女人喜歡珠寶是天性,簪書也不能免俗,看了一圈,每件都美得迥異,挑不出來。
“謙哥,我看都挺好的。”
“書書妹,你這就辜負謙哥對你的信任了啊。”
江謙最怕聽到這種模棱兩可的話,頭疼地皺眉:“這麼說吧,你第一眼看過去,最喜歡哪件?”
大山一看這架勢,還不知要挑到幾時。
他一個大老爺們,對這些亮晶晶的玩意兒沒興趣,索性起身走了,到主廳另一角湊堆打牌去。
茶幾邊上,剩下四人。
簪書和江謙坐一邊,厲銜青和大青衣坐他們對麵。
簪書為難:“我喜歡的,明小姐又不一定喜歡。
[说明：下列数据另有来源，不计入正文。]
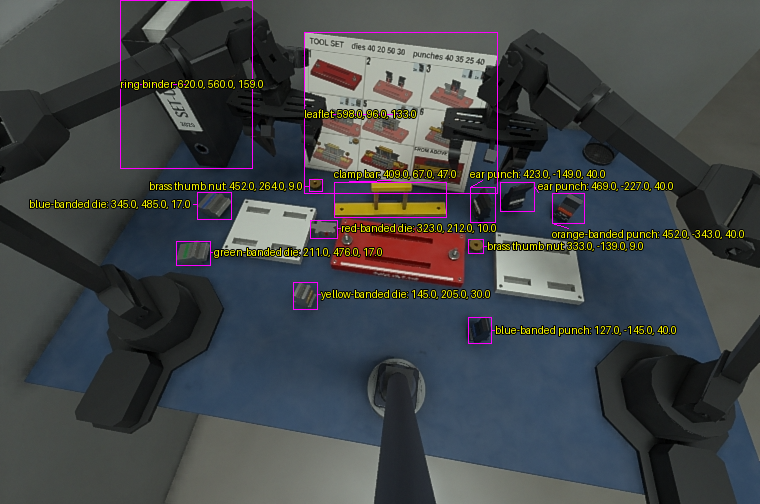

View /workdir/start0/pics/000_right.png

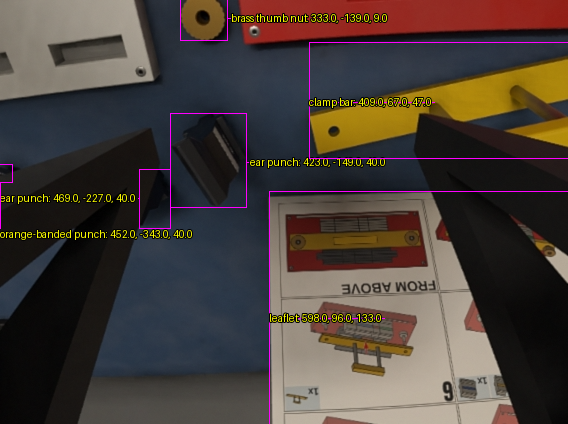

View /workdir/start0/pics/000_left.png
”
“沒關係,說說看。”
“好吧。”
簪書從江謙手中接過遙控器,按定其中一張圖片。
“我喜歡這個。”
屏幕定格住一枚胸針,流暢的豹子造型,上麵用傳統工藝鑲嵌著紅寶石和鑽石。
精美是精美,但一枚胸針用作訂婚禮物,對江謙這等家世的人來說,過於小家子氣了些。
江謙翻了翻價格,若有所思。
“喜歡就拍吧,明天我找人幫你委托出價,沒幾個錢,一百二起拍,估計兩百內能拿下。”
說幫她拍,實際就是沒看上送給明漱玉的意思。
江謙雲淡風輕的隨意口吻,仿佛說的起拍價不是一百二十萬,而是一百二十塊。
簪書嚇了一跳,急忙擺手,搖頭。
“不用了謙哥,我沒錢。”
有彆於他們這群含著金湯勺出生,一言不合就揮金如土的豪門二代,簪書很有自知之明。
她隻是個平平無奇的小記者。
入職沒幾天,一個月的工資都沒領過,沒錢沒得理直氣壯。
“呃,書書妹?”
江謙愕然地看著唯恐避之不及的簪書。
不是,小妮子什麼時候覺醒了勤儉節約的傳統美德了?
不說現在,就說以前厲銜青拍給她玩的那些珠寶首飾,哪件不是絕世藏品。
這隻小豹子,連以往的零頭都不夠吧。
江謙喝了口酒壓驚,借著杯沿的遮掩,一言難儘地偷瞄厲銜青。
老打壓妹妹,把妹妹害成什麼樣了。
“程書書。”
厲銜青懶懶地叫了聲。
等簪書朝他看來,四目相交,他似乎也覺得簪書的節儉好笑,薄唇微勾,看了看屏幕上的胸針,再看著她,好整以暇地開口:
“還好你沒錢,眼光這麼差,有錢還得了,家裡不得成廢品回收站了。”
都不是小女孩了,還喜歡小貓小狗。
說起來,她那隻來不及帶走的小兔,還一直放在他家裡,占了他一小塊床頭。
“可是,厲爺,我也覺得這隻胸針很好看。”雲竹微溫柔地開口,臉上漾著同樣溫柔的笑意。
厲銜青垂眸,睨身旁的雲竹微一眼。
“是麼?”
指節輕敲著沙發皮麵,厲銜青略微思索,對江謙說:“叫拍賣行把它送過來。”
言下之意,不必等到明天拍賣了,不論這隻胸針的價格多少,他現在都要。
雲竹微眨眨眼,不太明白他的用意。
她說喜歡,厲銜青就買,莫非……
一抹欣喜掠過眼眸,雲竹微眼裡笑意滲出:“謝謝厲爺。”
和拍賣行的人聯係好,江謙從手機抬頭,看到對麵沙發的一出,不禁皺起眉。
這女人長得很漂亮,人美聲甜,有點才藝,也很會來事,眼裡明明白白寫著對阿厲的野心,偏偏又要壓著,裝純。
雖說出來玩,為女人花點錢不叫事,可前腳簪書剛說完喜歡,後腳阿厲就買下送給彆人,這要簪書怎麼想?
江謙擔憂地看向簪書,後者神情很淡,卻一閃而過的落寞。
江謙歎息,不知說什麼好。有妹妹的家庭,總要經曆哥哥娶嫂子的這一遭。
手肘撞了撞簪書的胳膊,江謙故意讓她分心。
“書妹,來,再幫我挑個。”
“嗯,好。”
簪書不再看對麵,目光收回來,轉向屏幕,支著下巴,一停一頓地按著遙控器,把圖片再次過了一遍。